Como resíduos agroindustriais podem ser meios de cultura sustentáveis?
Como a economia brasileira é baseada fortemente na agricultura, com a produção de café, cana-de-açúcar, soja, mandioca, frutas, cereais entre outros, a produção destes alimentos gera, elevadas quantidades de resíduos, que são fontes ricas em energia renovável para o planeta. O acúmulo de biomassa em grandes quantidades, traz prejuízos ao meio ambiente e também resulta no desperdício de materiais potencialmente valiosos. Essas razões, aliadas ao baixo custo de tais matérias-primas, aumentam o interesse na utilização desses resíduos em processos biotecnológicos.
Alguns bioprocessos demandam a utilização de matérias-primas para o preparo de meios de cultura, que serão utilizados pelos micro-organismos para a produção de compostos de interesse biotecnológico. Essas matérias-primas fornecem um excelente substrato para o crescimento de micro-organismos industriais, dentre eles: bactérias, fungos filamentosos, leveduras e microalgas, suprindo os nutrientes essenciais para os mesmos. Alguns desses nutrientes funcionam como fontes de carbono e nitrogênio, os quais são considerados macronutrientes, além de micronutrientes, como sais minerais e vitaminas, que podem ser importantes como cofatores e coenzimas.
Em processos fermentativos,podem ser utilizadas matérias-primas que apresentam composição química variada, como: bagaço de cana-de-açúcar, polpa de beterraba, resíduo de uva, soro de queijo, água de maceração de milho, casca de arroz, dentre outros. Muitos processos têm sido desenvolvidos com a utilização desses resíduos para a produção de etanol, cogumelos, enzimas, ácidos orgânicos, aminoácidos e metabólitos secundários ativos.

Figura 1 - Fluxograma da utilização de resíduos na produção de energia e de produtos biotecnológicos. Adaptado de Kamm & Kam (2004) e Paola DiDonato (2012).
Apesar da grande diversidade metabólica dos micro-organismos, nem sempre resíduos agroindustriais são de fácil utilização. Essas matérias-primas são geralmente ricas em celulose, hemicelulose e lignina, e são muito resistentes e menos susceptíveis a ação de enzimas. Assim, muitas vezes são necessários pré-tratamentos desses resíduos, incluindo técnicas de natureza física (moagem, térmica), química (tratamento alcalino) ou enzimática (lacase). Estes tratamentos podem ser necessários para promover uma maior disponibilização dos nutrientes que serão utilizados pelos micro-organismos.
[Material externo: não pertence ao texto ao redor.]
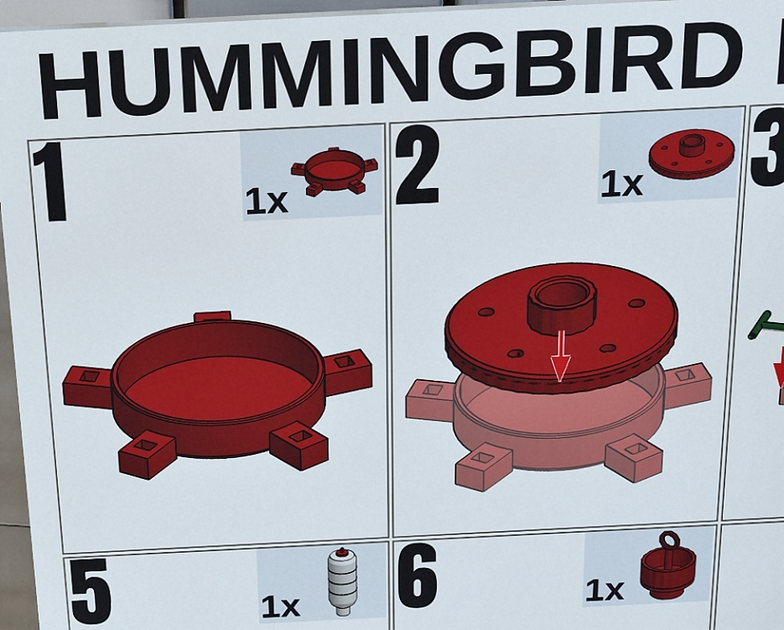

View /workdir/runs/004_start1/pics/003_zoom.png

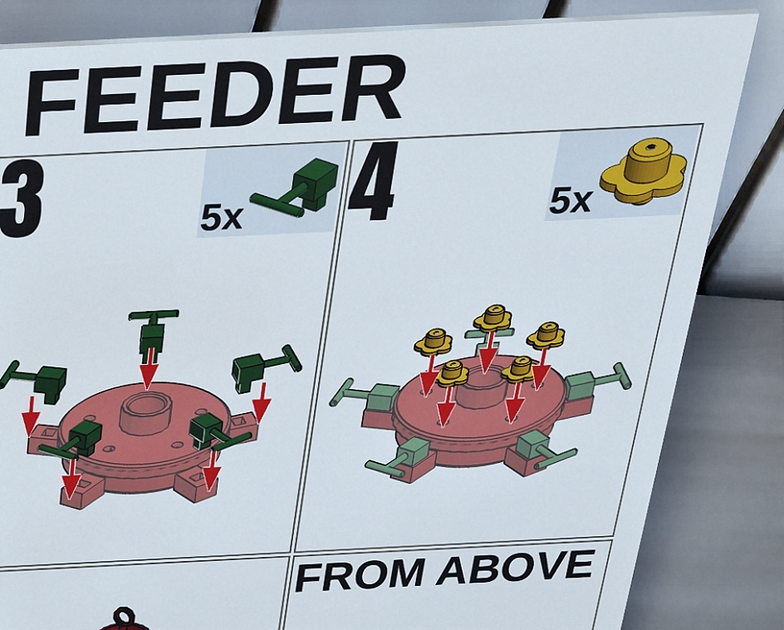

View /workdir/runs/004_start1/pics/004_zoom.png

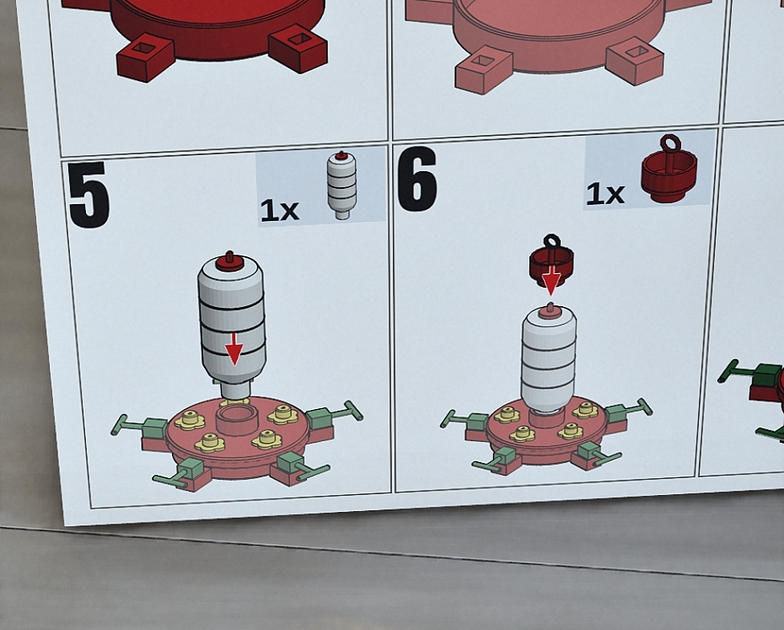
Figura 2 - Bagaço de cana-de-açúcar que é gerado após a extração do caldo de cana-de-açúcar pela indústria sucroalcooleira. Tem sido utilizado para a produção de etanol de segunda geração, pois o bagaço contém hemicelulose. Fonte: Wikipédia.
Como a maioria desses resíduos são de origem vegetal, os mesmos podem apresentar diferentes composições nutricionais, em função de mudanças no solo, na variedade do vegetal, na safra, no clima, no processamento durante a colheita e na estocagem. Assim, vários estudos são necessários para otimizar as melhores condições de uso desses resíduos antes de aplicá-los em bioprocessos. Além disso, análises da composição química, como fibras, minerais, carboidratos, proteínas, umidade prévias são necessárias, para determinar os nutrientes dos mesmos, permitindo um melhor acompanhamento de possíveis mudanças em diferentes lotes da matéria-prima.
Os resíduos agroindustriais são excelentes fontes de matérias-primas para bioprocessos, com menores custos para a indústria, mas com certeza, o principal apelo é a sustentabilidade, garantida pelo aproveitamento de resíduos, que seriam descartados pela indústria.
Alguns exemplos de resíduos utilizados para a produção de metabólitos de interesse são a utilização de bagaço de mandioca para a produção de Goma Xantana (um importante espessante) pela bactéria Xanthomonas campestris, o antibiótico penicilina pelo fungo filamentoso Penicillium chrysogenum, utilizando bagaço de cana-de-açúcar e ácido cítrico (ácido orgânico utilizado como conservante, acidulante) por outro fungo filamentosos Aspergillus niger, utilizando farelo de trigo, dentre muitos outros exemplos.
Referencial bibliográfico
1) KAMM & KAMM, Principles of biorefineries. Applied Microbiology and Biotechnology, 2004, 64 (2), 137–145
2) SCHMIDELL, W., LIMA, U.A., AQUARONE, E., BORZANI, W. Biotecnologia Industrial, Volume 2, Engenharia Bioquímica, 1a ed., São Paulo, Ed. Edgard Blücher Ltda., 2001, 541 p.
3) SINGH nee’ NIGAM, P., PANDEY, A. (Editors), Biotechnology for Agro-Industrial Residues Utilization, Springer Science+ Business Media, 2009.